У Любы же норов взыграл, характером вся в бабку Багаиху. Оставила Никитку, стала хватать пригоршни снега и в уполномоченных швырять.
— Всех уморю! На всех порчу наведу! Все пойдете в Горицкий бор этим летом! Страшными язвами покроетесь, кровью харкать будете! А жены ваши и дочери изблядуются с чужими мужиками! На кого снег попадет, тому и чары мои! Аминь! Аминь! Аминь!
От нее стали шарахаться, руками закрываться — испугались! А главный ихний спрятался за угол и кричит:
— Взять ее! Обоих на Соловки! Не верьте бабским заклятьям!
Любу тоже связали и рядом посадили. Хотели детей забрать и в приют отправить, но Артемий успел шепнуть сестре Анне и та под шумок их увела и где-то спрятала. Органы поискали, поискали, да не до ребятишек было, у толпы-то страх пропал, Иван Пивоваров не над Артемием уже посмеивается — над властью злорадствует.
— Так вам и надо! А ну как сбудутся ее слова? Ха-ха-ха!.. Она ведь внучка Багаихи!
Бабку Евдоху знали чуть ли не по всей губернии.
Призвали бы и его к порядку, но все милиционеры едва его пупа достают, сверху даст — мокрое место. Издалека только погрозили:
— Смотри, и до тебя черед дойдет!
Отступились и от детей, и от толпы, быстро в подводы и коней настегивают.
Сначала отвезли Артемия с Любой в уездную каталажку, где таких, как они, сидело человек сто в ожидании приговора. Лишь спустя месяц им объявили — в ссылку на пожизненное житье, но не на Соловки, а на гиблую, болотную реку Васюган.
Артемий Любе шепнул, дескать, как повезут, будь готова — знак подам, сбежим, мол, как детей-то одних оставим? А так уйдем в тайгу к староверам, избу поставим и будем жить. Условились, где встретиться, если в разные стороны бежать придется, но их не на подводах повезли и не этапом погнали — баржу прямо к органам причалили, поскольку на самом берегу стояли, и под винтовками засадили в трюм.

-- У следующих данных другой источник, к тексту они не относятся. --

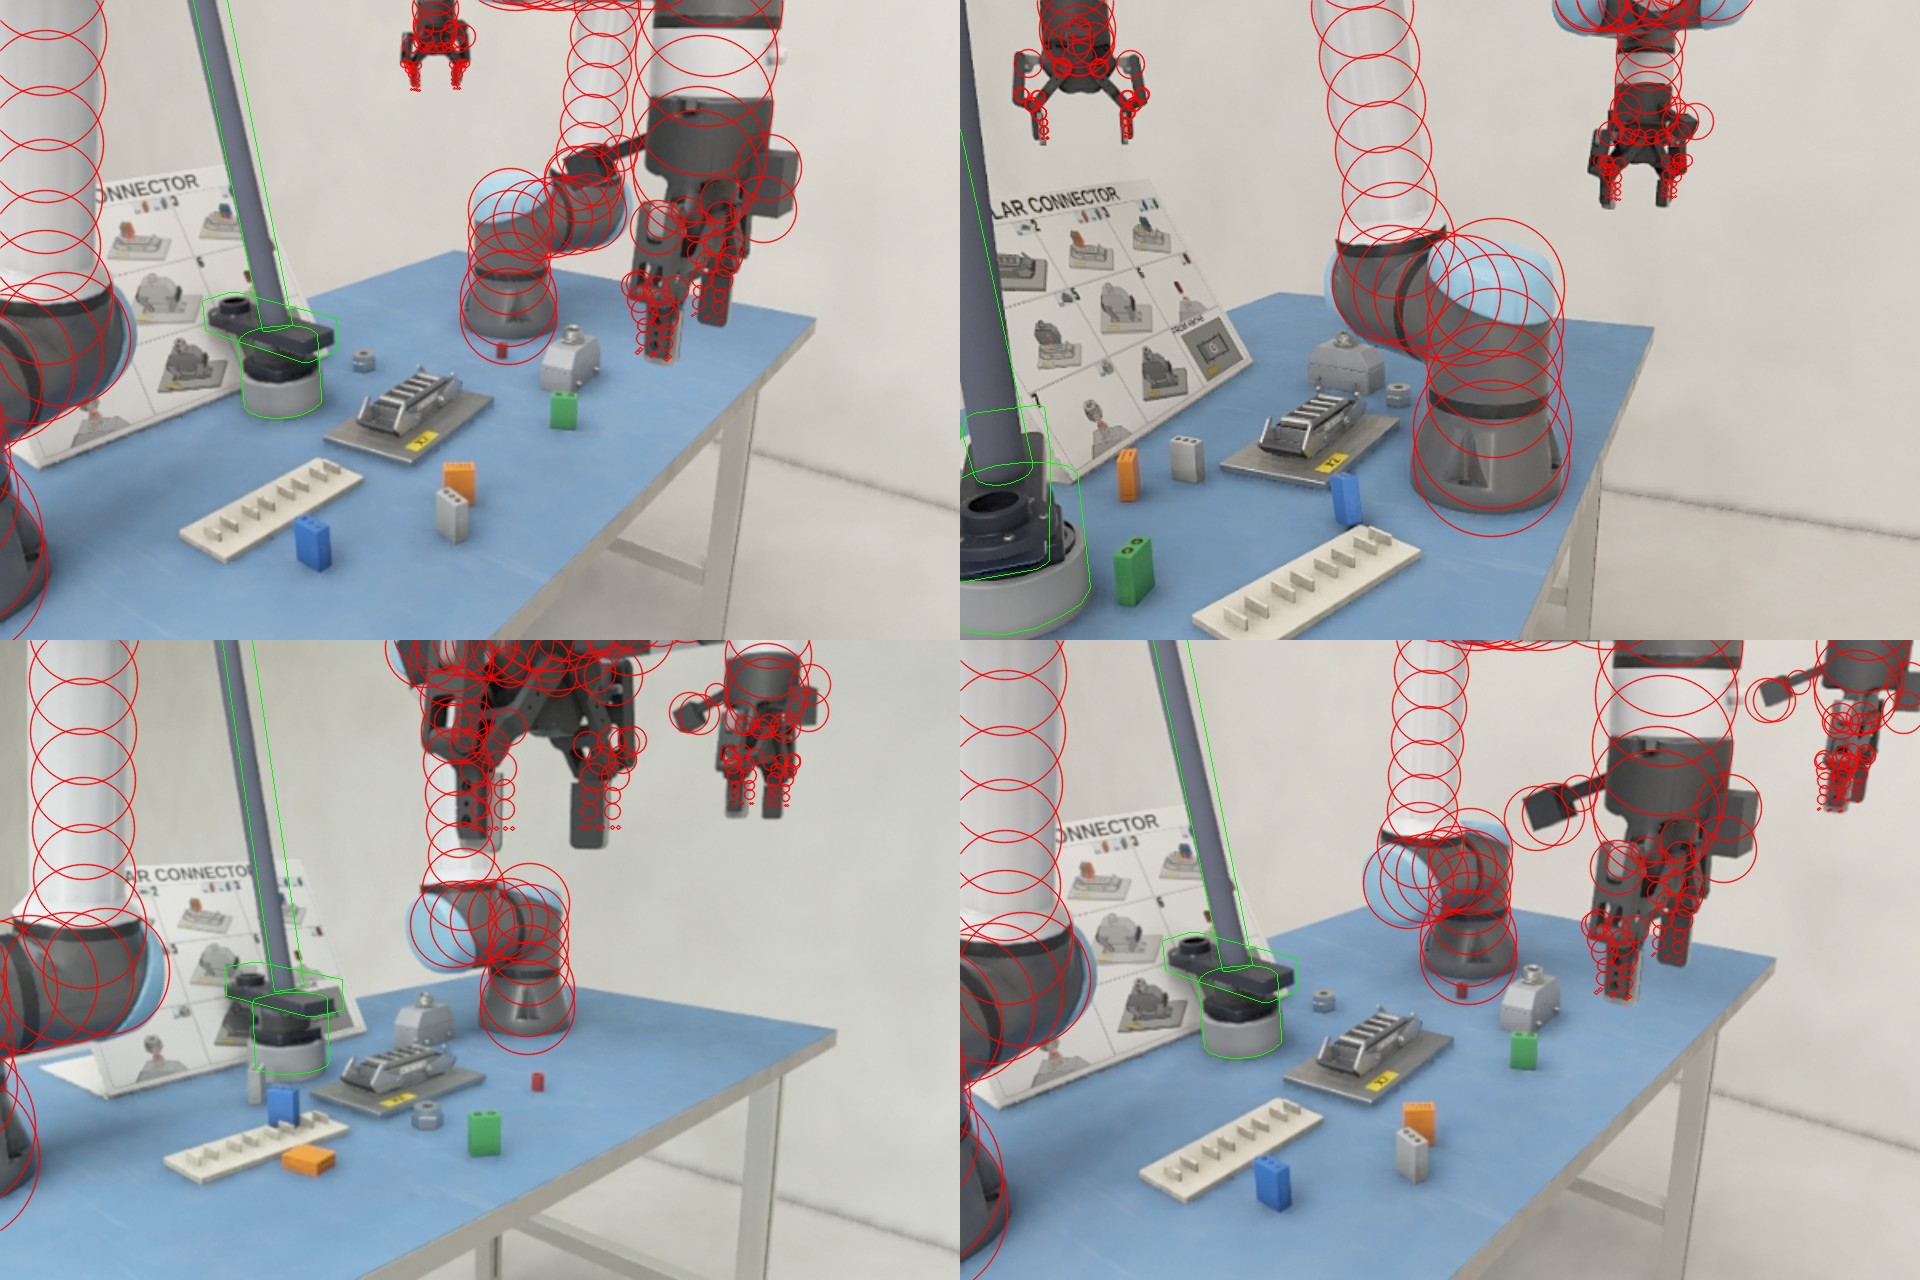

Лед на реке еще не совсем прошел, а баржа деревянная, трещит, когда в шугу попадет, по швам протекает, а воду вычерпывать не дают, пока не достанет определенного уровня. Артемий проникся преданностью и отвагой Любы, всячески старался облегчить ей страдания, бывало, на руках держал, когда подтопляло сильно. Без малого два месяца так плыли, и все хорошо бы, но ведь до чего норовистая она была баба! Всю дорогу свои мысли в голове плела и, видно, решила, что уж теперь-то Артемий откроется и скажет, во что посвятила его перед смертью Багаиха. Сначала будто бы ненароком, исподволь, стала разговоры заводить, мол, неведомо, что ждет их впереди, может, кто-то один никогда не вернется домой, и надо, чтоб между ними не было никаких тайн. Научилась в городе говорить хитро! Артемий или взбодрял ее словом, или отмалчивался, еще не подозревая, к чему жена клонит, но когда она стала расспрашивать напрямую, вовсе замкнулся.
Что это за доля такая — знахарство, и что она за человек, если от любопытства может такие страсти принимать?